When someone mentions Southern cuisine, the dishes that have always sprung my mind are fried chicken, grits, biscuits and gravy. Yes, they don’t exactly scream “healthy.” Luckily, collard greens, the trusty vegetable staple, are an exception.
Collards are a member of the same family, which includes some of my favorite veggies such as Kale, Brussels Sprouts, and Cabbage. It’s extremely low in calories (35 calories in half a cup of cooked greens) Really, I looked it up! They’re rich in calcium, dietary fiber, and vitamins E, A, K, and C. Thanks to their many nutrients, collard greens have been associated with cancer prevention, detox support, heart health, and digestive support. May be with all this good that Collard Greens brings must be why most recipes add pork products! Hmmmmmm?

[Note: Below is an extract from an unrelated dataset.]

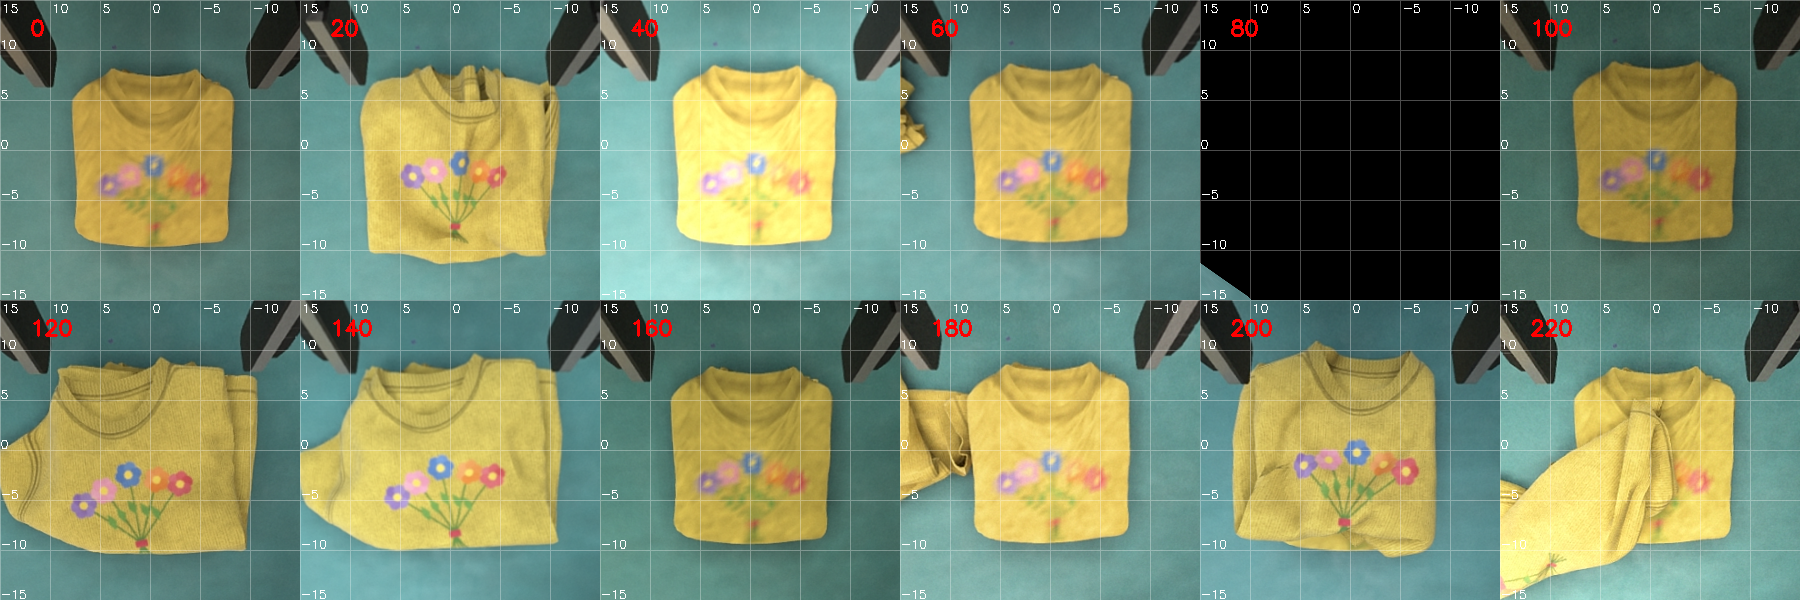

When you are a your local food market select greens with firm, vibrant green leaves for maximum freshness and highest-quality nutrients. Avoid greens that have yellowed or browned. There is a season that is best for collards and that season here in the south is in the cooler months starting around October. The farmers I know say the frost sweetens the collards and converts some of the starches to sugars and makes them more digestible.
Cooking them is a must, they are too tough to eat raw. The ingredients for the best collard greens recipes include onion and garlic, and some kind of smoked meat as a flavoring. You can make collard greens with bacon, ham hocks or I have even done them with leftover turkey from thanksgiving.
A single bunch of cut collards produces a hefty mountain that will fill your pot to the top, but don’t worry, they cook down by less than half. Because collard greens are quite tough, they take longer to cook than most other greens.
(Always a great day when Nat Bradford of Bradford Family Farms shows up with amazing Collard Greens just picked)
To make top-notch Collards, two things are certain: the greens must be sturdy and the cooking liquid must be richly flavored and smoky. Beyond that, there are choices. Some of the Chefs I know and respect add heat to their greens with pepper pods, crushed red pepper flakes, ground cayenne, hot pepper vinegar, or some combination of these things. Some people temper the bitterness of their greens with a little (or a lot) of sugar, cane syrup, or sorghum. Go with what you know and crave. Remember Everyone can cook; Thanks Chef Gusteau!!
Make-ahead note: Collard Greens are almost always better when made at least one day ahead and seem to improve with age. Check the seasoning each time you reheat them. They usually need a splash of vinegar or a touch of butter.
Yield: 4-6 servings.
6 slices thick-cut bacon
4 bundles fresh collard greens (approximately 6 cups leaves, washed well)
1 small onion, chopped
4 cups chicken stock or canned broth
4 cups water
¼ cup apple cider vinegar
1 teaspoon kosher salt
2-3 each ham hocks
1 tablespoon brown sugar
Cook bacon in skillet until crispy. Remove bacon from pan and set aside. Save drippings. Remove stem from each collard leaf. This can be done by cutting the stem out or by tearing the leaves away from the stem. Wash collards thoroughly to remove all sand, grit, and dirt. Stack leaves on top of each other and roll. Cut collards in 2-inch-wide strips.
Heat skillet with bacon drippings, and add cut collards and chopped onion. Sauté collards and onions for 5 to 10 minutes. In a heavy stockpot, add chicken broth, water, vinegar, salt, ham hocks, and brown sugar. Add collards and onions. Simmer for 1 to 2 hours or until collards are tender. Remove the ham hocks and pick the meat off the bone and fold back in with the cooked bacon.